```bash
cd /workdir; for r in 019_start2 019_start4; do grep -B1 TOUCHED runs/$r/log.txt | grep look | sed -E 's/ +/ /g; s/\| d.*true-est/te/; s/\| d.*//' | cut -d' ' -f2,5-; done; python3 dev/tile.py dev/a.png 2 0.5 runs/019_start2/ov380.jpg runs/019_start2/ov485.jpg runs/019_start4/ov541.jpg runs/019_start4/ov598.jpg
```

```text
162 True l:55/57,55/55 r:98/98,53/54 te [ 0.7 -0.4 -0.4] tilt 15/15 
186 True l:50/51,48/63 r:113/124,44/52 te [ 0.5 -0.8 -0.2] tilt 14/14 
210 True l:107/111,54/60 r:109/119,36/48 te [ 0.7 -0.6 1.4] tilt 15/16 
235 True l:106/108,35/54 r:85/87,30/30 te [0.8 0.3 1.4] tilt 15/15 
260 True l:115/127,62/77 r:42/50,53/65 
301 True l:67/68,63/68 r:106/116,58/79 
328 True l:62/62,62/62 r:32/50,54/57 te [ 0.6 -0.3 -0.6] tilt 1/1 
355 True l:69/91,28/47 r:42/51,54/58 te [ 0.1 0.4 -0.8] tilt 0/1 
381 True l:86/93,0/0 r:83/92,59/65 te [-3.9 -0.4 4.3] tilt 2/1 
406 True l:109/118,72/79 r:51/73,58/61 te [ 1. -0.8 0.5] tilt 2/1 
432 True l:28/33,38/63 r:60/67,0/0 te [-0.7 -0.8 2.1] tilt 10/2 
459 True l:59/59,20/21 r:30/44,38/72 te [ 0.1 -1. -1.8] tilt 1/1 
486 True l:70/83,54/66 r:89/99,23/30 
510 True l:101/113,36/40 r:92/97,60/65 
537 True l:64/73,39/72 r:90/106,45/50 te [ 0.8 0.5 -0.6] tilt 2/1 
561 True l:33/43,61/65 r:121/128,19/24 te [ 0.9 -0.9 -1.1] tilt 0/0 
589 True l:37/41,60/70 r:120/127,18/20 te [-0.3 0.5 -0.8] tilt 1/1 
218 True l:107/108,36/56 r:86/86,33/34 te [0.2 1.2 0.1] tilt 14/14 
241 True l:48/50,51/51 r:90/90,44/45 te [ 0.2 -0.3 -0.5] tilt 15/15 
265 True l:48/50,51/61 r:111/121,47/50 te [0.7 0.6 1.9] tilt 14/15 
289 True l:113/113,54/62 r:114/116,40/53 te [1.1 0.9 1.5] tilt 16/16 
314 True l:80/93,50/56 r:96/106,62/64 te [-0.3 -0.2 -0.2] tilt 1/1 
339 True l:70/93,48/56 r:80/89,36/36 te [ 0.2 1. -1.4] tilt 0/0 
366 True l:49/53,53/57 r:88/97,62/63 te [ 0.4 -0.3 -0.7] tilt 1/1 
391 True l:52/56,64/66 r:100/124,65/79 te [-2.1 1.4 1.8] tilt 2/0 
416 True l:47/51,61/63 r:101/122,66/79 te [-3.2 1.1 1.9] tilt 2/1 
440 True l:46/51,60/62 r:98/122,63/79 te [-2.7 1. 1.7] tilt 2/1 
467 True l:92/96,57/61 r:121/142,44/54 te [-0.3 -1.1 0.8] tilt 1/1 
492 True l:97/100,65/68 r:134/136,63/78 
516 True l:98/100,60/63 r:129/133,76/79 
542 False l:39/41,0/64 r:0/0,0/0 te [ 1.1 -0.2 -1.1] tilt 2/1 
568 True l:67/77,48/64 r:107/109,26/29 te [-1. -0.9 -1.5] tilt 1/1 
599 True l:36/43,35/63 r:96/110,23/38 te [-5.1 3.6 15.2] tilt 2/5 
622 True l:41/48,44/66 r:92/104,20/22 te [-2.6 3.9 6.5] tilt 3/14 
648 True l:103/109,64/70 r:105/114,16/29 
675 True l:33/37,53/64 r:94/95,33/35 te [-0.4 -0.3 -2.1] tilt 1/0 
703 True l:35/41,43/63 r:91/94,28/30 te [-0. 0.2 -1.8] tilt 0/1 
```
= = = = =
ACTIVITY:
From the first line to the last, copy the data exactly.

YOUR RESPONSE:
```bash
cd /workdir; for r in 019_start2 019_start4; do grep -B1 TOUCHED runs/$r/log.txt | grep look | sed -E 's/ +/ /g; s/\| d.*true-est/te/; s/\| d.*//' | cut -d' ' -f2,5-; done; python3 dev/tile.py dev/a.png 2 0.5 runs/019_start2/ov380.jpg runs/019_start2/ov485.jpg runs/019_start4/ov541.jpg runs/019_start4/ov598.jpg
```

```text
162 True l:55/57,55/55 r:98/98,53/54 te [ 0.7 -0.4 -0.4] tilt 15/15 
186 True l:50/51,48/63 r:113/124,44/52 te [ 0.5 -0.8 -0.2] tilt 14/14 
210 True l:107/111,54/60 r:109/119,36/48 te [ 0.7 -0.6 1.4] tilt 15/16 
235 True l:106/108,35/54 r:85/87,30/30 te [0.8 0.3 1.4] tilt 15/15 
260 True l:115/127,62/77 r:42/50,53/65 
301 True l:67/68,63/68 r:106/116,58/79 
328 True l:62/62,62/62 r:32/50,54/57 te [ 0.6 -0.3 -0.6] tilt 1/1 
355 True l:69/91,28/47 r:42/51,54/58 te [ 0.1 0.4 -0.8] tilt 0/1 
381 True l:86/93,0/0 r:83/92,59/65 te [-3.9 -0.4 4.3] tilt 2/1 
406 True l:109/118,72/79 r:51/73,58/61 te [ 1. -0.8 0.5] tilt 2/1 
432 True l:28/33,38/63 r:60/67,0/0 te [-0.7 -0.8 2.1] tilt 10/2 
459 True l:59/59,20/21 r:30/44,38/72 te [ 0.1 -1. -1.8] tilt 1/1 
486 True l:70/83,54/66 r:89/99,23/30 
510 True l:101/113,36/40 r:92/97,60/65 
537 True l:64/73,39/72 r:90/106,45/50 te [ 0.8 0.5 -0.6] tilt 2/1 
561 True l:33/43,61/65 r:121/128,19/24 te [ 0.9 -0.9 -1.1] tilt 0/0 
589 True l:37/41,60/70 r:120/127,18/20 te [-0.3 0.5 -0.8] tilt 1/1 
218 True l:107/108,36/56 r:86/86,33/34 te [0.2 1.2 0.1] tilt 14/14 
241 True l:48/50,51/51 r:90/90,44/45 te [ 0.2 -0.3 -0.5] tilt 15/15 
265 True l:48/50,51/61 r:111/121,47/50 te [0.7 0.6 1.9] tilt 14/15 
289 True l:113/113,54/62 r:114/116,40/53 te [1.1 0.9 1.5] tilt 16/16 
314 True l:80/93,50/56 r:96/106,62/64 te [-0.3 -0.2 -0.2] tilt 1/1 
339 True l:70/93,48/56 r:80/89,36/36 te [ 0.2 1. -1.4] tilt 0/0 
366 True l:49/53,53/57 r:88/97,62/63 te [ 0.4 -0.3 -0.7] tilt 1/1 
391 True l:52/56,64/66 r:100/124,65/79 te [-2.1 1.4 1.8] tilt 2/0 
416 True l:47/51,61/63 r:101/122,66/79 te [-3.2 1.1 1.9] tilt 2/1 
440 True l:46/51,60/62 r:98/122,63/79 te [-2.7 1. 1.7] tilt 2/1 
467 True l:92/96,57/61 r:121/142,44/54 te [-0.3 -1.1 0.8] tilt 1/1 
492 True l:97/100,65/68 r:134/136,63/78 
516 True l:98/100,60/63 r:129/133,76/79 
542 False l:39/41,0/64 r:0/0,0/0 te [ 1.1 -0.2 -1.1] tilt 2/1 
568 True l:67/77,48/64 r:107/109,26/29 te [-1. -0.9 -1.5] tilt 1/1 
599 True l:36/43,35/63 r:96/110,23/38 te [-5.1 3.6 15.2] tilt 2/5 
622 True l:41/48,44/66 r:92/104,20/22 te [-2.6 3.9 6.5] tilt 3/14 
648 True l:103/109,64/70 r:105/114,16/29 
675 True l:33/37,53/64 r:94/95,33/35 te [-0.4 -0.3 -2.1] tilt 1/0 
703 True l:35/41,43/63 r:91/94,28/30 te [-0. 0.2 -1.8] tilt 0/1 
```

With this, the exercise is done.